In practice many classification problems have more than two classes we wish to distinguish, e.g., face recognition, hand gesture recognition, general object detection, speech recognition, and more. However because it has only two sides, a single linear separator is fundamentally insufficient as a mechanism for differentiating between more than two classes of data. Nonetheless we can use our understanding of two-class classification to overcome this shortcoming when dealing with $C>2$ classes by learning $C$ linear classifiers (one per class), each distinguishing one class from the rest of the data.

The heart of the matter is how we should combine these individual classifiers to create a reasonable multi-class decision boundary. In this Section we develop this basic scheme - called One-versus-All multi-class classification - step-by-step by studying how such an idea should unfold on a toy dataset. With due diligence and a little common sense we can intuitively derive universal ideas regarding multiclass classification that are the basis for most popular multi-class classification schemes, including One-versus-All (OvA) classification.

In [1]:

7.2.1 Notation and modeling

A multiclass dataset $\left\{ \left(\mathbf{x}_{p,}\,y_{p}\right)\right\} _{p=1}^{P}$ consists of $C$ distinct classes of data. As with the two class case we can in theory use any $C$ distinct labels to distinguish between the classes. For the sake of this derivation it is convenient to use label values $y_{p}\in\left\{ 0,1,...,C-1\right\} $, which is what we will use throughout this Section.

Below we show a prototypical toy $C = 3$ class dataset we will use in our derivation of OvA. Afterwards we will apply what we have developed to other datasets as well.
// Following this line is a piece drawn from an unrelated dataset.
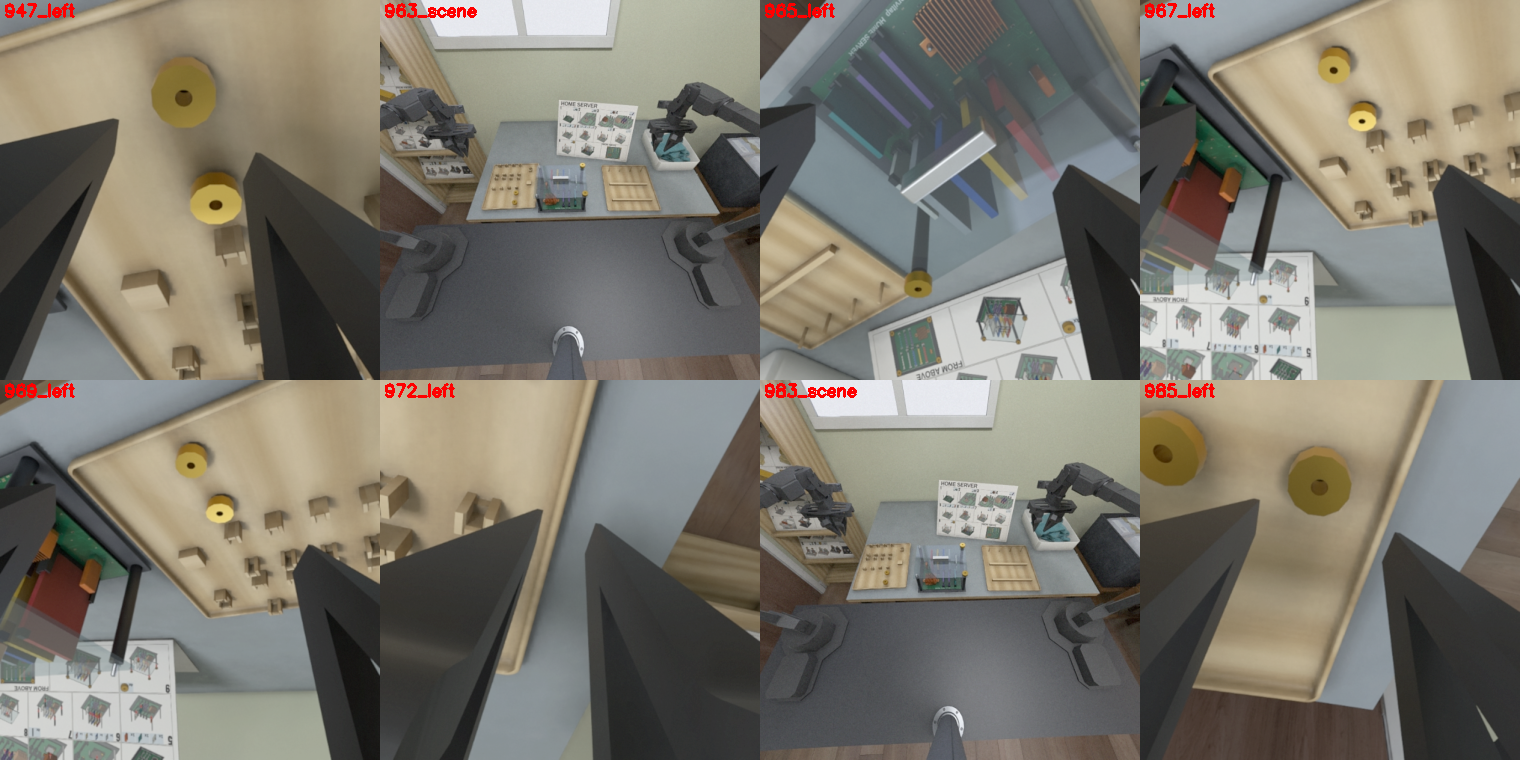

Here the points colored blue have label value $y_p = 0$, those colored red have label value $y_p = 1$, and those colored green have label value $y_p = 2$.

In [2]:

7.2.2 Training $C$ One-versus-All classifiers

The first step of OvA classification is simple - we reduce the new problem of multi-class classification into a sequence of smaller problems that we are already familiar with. If we reflect for a moment on what we want, one way of phrasing the goal of multi-class classification is that we want to learn how to distinguish each class of our data from the other $C-1$ classes. From this perspective it certainly seems that a good first step towards accomplishing our goal would be to learn $C$ two-class classifiers on the entire dataset, with the $c^{th}$ classifier trained to distinguish the $c^{th}$ class from the remainder of the data. With the $c^{th}$ two-class subproblem we simply assign temporary labels $\tilde y_p$ to the entire dataset, giving $+1$ labels to the $c^{th}$ class and $-1$ labels to the remainder of the dataset

\begin{equation} \tilde y_p = \begin{cases} +1 \,\,\,\,\,\,\text{if}\,\, y_p = c \\ -1 \,\,\,\,\,\,\text{if}\,\, y_p \neq c \end{cases} \end{equation}

where again $y_p$ is the original label for the $p^{th}$ point, and run the two-class classification scheme of our choice.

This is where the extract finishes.